Montana Farmers Union President Walter Schweitzer also spoke at the conference, echoing many of the same sentiments as Tester, and pushing back on the idea that this increasingly monopolized industry just capitalism at work.
"I think President Biden said it best when issuing his recent executive order, 'This is not capitalism, it's exploitation,'" Schweitzer said. "This cheap food policy that we've had for 70 years is more about corporate control of our food dollar than it is about providing us good, cheap food."
He said Montana used to produce 70 percent of its own food, and, when he first became a farmer, he could drive a few miles to a local-owned grocery store stocked with Montana-made products, now it produces 10 percent and he has to drive hours to a store run by a massive corporation, and he has no idea what he's really buying.
He said the pandemic exposed how broken the country's food system is and now that that awareness is out there it is the time to act.
Ellison also spoke at the press conference, saying the trends seen in the industry are disturbing and the number of farms and farmers in the U.S. is going in the wrong direction, an issue that must be dealt with at the national level.
He said the country is better-served when the ag industry is made up of a diverse group of operators of all sizes, but that is increasingly not the case, which he credited to the nature of the current market.
"I don't think this is just the result of technological changes. I think this is a result of market structure that is unfair to family farmers, but also to customers and also our environment," he said. "... The small are being soaked up by the big, and we have to ask ourselves a question, 'Is this the kind of agricultural economy we want in Minnesota or across the country?' My answer would be no."
Ellison said policy at the federal level is often disingenuously made in the name of the family farmer, even as it mostly serves the interests of industrial producers seeking to corner markets.
Even then, he said, the policies don't benefit most of those working for these large corporations, but the executive class, which has been treated preferentially by Congress for far too long.
"I'll never forget when I heard an agriculture secretary tell a group of Wisconsin dairy farmers you gotta get big, or you gotta get out," he said. "That is the antithesis of what antitrust is all about. We gotta stand tall for the small."

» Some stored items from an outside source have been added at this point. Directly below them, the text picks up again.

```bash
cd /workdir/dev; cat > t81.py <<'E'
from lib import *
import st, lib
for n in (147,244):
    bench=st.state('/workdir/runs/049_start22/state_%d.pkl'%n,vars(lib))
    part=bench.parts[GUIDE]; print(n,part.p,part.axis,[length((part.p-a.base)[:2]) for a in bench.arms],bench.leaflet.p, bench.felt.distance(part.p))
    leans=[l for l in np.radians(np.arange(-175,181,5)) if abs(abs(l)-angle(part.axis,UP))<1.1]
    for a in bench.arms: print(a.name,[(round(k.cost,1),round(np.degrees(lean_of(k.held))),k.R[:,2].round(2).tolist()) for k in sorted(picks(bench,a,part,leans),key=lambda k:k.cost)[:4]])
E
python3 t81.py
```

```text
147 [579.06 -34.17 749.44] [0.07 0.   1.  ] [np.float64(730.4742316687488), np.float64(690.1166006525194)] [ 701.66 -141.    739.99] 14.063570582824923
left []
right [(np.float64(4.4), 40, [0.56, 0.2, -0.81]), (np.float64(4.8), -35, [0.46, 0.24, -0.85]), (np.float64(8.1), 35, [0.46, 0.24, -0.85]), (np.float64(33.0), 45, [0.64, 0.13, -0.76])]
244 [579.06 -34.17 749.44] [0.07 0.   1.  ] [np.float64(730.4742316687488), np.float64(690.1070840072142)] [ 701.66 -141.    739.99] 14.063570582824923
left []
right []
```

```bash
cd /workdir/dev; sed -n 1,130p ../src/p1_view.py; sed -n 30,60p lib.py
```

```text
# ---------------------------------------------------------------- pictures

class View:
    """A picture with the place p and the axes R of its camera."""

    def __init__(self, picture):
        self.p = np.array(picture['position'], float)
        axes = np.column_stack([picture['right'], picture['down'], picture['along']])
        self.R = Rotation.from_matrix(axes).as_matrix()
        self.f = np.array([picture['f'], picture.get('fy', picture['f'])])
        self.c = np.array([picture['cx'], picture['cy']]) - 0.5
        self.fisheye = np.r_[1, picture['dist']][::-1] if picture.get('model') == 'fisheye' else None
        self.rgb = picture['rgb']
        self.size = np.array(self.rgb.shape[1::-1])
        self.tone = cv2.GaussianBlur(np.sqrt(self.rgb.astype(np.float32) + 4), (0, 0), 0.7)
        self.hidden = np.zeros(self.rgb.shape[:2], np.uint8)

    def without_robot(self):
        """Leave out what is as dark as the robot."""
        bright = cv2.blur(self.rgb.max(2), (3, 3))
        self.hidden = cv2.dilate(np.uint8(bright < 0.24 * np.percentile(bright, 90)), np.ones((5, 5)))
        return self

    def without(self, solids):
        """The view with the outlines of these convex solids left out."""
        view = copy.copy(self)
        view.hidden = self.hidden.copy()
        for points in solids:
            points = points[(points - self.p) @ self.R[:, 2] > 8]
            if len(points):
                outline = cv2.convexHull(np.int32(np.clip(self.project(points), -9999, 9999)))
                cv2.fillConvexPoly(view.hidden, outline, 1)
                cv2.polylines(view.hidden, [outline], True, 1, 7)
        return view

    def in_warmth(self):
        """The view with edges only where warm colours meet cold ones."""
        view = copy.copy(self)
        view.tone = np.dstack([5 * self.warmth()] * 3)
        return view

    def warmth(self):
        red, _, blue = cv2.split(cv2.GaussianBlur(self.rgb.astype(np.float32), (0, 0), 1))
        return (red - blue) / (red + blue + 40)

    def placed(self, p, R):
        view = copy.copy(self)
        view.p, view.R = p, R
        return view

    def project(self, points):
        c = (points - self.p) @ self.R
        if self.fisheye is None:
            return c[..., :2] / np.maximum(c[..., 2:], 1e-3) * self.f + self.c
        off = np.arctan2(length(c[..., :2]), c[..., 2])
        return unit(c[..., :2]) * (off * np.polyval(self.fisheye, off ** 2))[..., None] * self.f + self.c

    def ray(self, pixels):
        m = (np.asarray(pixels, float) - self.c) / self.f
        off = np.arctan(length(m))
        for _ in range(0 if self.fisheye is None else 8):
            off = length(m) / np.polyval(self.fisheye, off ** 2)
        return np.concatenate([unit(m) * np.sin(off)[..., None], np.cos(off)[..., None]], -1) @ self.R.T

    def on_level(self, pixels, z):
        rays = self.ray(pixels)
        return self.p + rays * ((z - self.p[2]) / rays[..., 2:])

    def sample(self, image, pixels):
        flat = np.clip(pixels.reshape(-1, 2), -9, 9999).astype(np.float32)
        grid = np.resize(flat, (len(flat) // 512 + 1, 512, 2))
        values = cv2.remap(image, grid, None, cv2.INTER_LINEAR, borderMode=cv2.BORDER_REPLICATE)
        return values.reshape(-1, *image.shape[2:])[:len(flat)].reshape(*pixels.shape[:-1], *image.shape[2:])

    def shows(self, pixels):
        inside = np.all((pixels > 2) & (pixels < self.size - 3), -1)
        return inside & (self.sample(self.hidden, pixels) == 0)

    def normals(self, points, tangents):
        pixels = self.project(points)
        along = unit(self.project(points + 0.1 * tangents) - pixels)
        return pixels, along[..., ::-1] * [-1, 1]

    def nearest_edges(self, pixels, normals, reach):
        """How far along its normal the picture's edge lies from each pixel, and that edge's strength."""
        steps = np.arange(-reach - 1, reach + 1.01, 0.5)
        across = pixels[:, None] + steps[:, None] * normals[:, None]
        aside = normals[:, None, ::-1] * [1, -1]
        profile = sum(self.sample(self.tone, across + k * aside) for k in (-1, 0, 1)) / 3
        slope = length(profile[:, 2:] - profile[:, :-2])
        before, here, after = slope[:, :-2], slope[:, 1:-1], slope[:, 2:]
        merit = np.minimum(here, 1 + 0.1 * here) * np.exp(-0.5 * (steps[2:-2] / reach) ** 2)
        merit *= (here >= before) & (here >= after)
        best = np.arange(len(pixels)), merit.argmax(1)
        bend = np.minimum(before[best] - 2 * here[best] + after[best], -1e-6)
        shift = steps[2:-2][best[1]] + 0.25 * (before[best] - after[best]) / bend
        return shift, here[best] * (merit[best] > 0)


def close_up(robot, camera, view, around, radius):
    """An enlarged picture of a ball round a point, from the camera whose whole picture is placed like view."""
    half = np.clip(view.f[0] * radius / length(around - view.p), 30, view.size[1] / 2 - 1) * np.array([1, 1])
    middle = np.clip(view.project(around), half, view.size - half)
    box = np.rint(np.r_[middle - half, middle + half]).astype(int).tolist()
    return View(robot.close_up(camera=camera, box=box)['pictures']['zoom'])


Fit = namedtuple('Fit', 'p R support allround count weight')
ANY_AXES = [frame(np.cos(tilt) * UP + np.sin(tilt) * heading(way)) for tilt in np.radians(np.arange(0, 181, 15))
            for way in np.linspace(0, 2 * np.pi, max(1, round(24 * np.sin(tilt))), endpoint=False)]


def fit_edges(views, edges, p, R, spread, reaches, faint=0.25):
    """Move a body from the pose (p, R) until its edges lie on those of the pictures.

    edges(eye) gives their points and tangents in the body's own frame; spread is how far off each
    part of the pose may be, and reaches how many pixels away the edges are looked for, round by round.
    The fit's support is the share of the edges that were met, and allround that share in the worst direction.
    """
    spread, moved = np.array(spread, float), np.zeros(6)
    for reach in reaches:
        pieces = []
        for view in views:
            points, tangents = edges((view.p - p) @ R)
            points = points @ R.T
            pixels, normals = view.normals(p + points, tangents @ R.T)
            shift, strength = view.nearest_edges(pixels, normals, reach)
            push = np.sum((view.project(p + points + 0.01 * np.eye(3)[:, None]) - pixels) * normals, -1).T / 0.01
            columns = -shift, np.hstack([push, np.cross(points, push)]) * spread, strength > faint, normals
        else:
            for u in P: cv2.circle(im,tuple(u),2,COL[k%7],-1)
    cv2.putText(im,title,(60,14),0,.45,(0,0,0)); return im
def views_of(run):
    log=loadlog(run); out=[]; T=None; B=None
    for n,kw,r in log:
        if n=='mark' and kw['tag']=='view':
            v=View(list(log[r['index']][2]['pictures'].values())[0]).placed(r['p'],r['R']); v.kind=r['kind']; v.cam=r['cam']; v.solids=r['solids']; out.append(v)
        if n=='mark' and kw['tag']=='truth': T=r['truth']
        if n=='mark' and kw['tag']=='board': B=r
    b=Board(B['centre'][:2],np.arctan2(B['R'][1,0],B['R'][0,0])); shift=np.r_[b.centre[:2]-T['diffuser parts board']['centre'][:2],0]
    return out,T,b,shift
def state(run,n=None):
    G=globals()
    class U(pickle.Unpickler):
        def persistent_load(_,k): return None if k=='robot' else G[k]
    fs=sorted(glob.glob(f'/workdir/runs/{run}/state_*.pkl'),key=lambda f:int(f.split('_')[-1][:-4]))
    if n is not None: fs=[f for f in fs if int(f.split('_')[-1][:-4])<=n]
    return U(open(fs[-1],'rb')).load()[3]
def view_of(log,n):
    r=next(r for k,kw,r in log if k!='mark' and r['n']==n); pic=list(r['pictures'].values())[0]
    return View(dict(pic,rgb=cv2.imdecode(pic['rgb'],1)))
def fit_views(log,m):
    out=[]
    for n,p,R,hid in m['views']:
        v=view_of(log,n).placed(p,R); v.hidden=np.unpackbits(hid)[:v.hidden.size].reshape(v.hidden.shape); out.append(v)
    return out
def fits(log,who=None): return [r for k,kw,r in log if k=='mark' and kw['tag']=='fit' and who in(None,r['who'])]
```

He said change needs to happen to make sure hard work pays off in the U.S. and the working class, the people who really get things done in the end, are fed up with jobs that offer pitiful wages that show a lack of respect for their work.
Ellison said his office just hired new staff for antitrust work in the ag sector and he supports efforts to improve infrastructure and access to services for farmers and encouraged people to come to offices like his when abuse happens so they can do something about it.
He said the Sherman Antitrust Act was passed in a time when monopolies were even more powerful than they are now so it's not even close to a lost cause, and people need to realize that this affects everyone.
"If you eat, you're involved in agriculture," he said.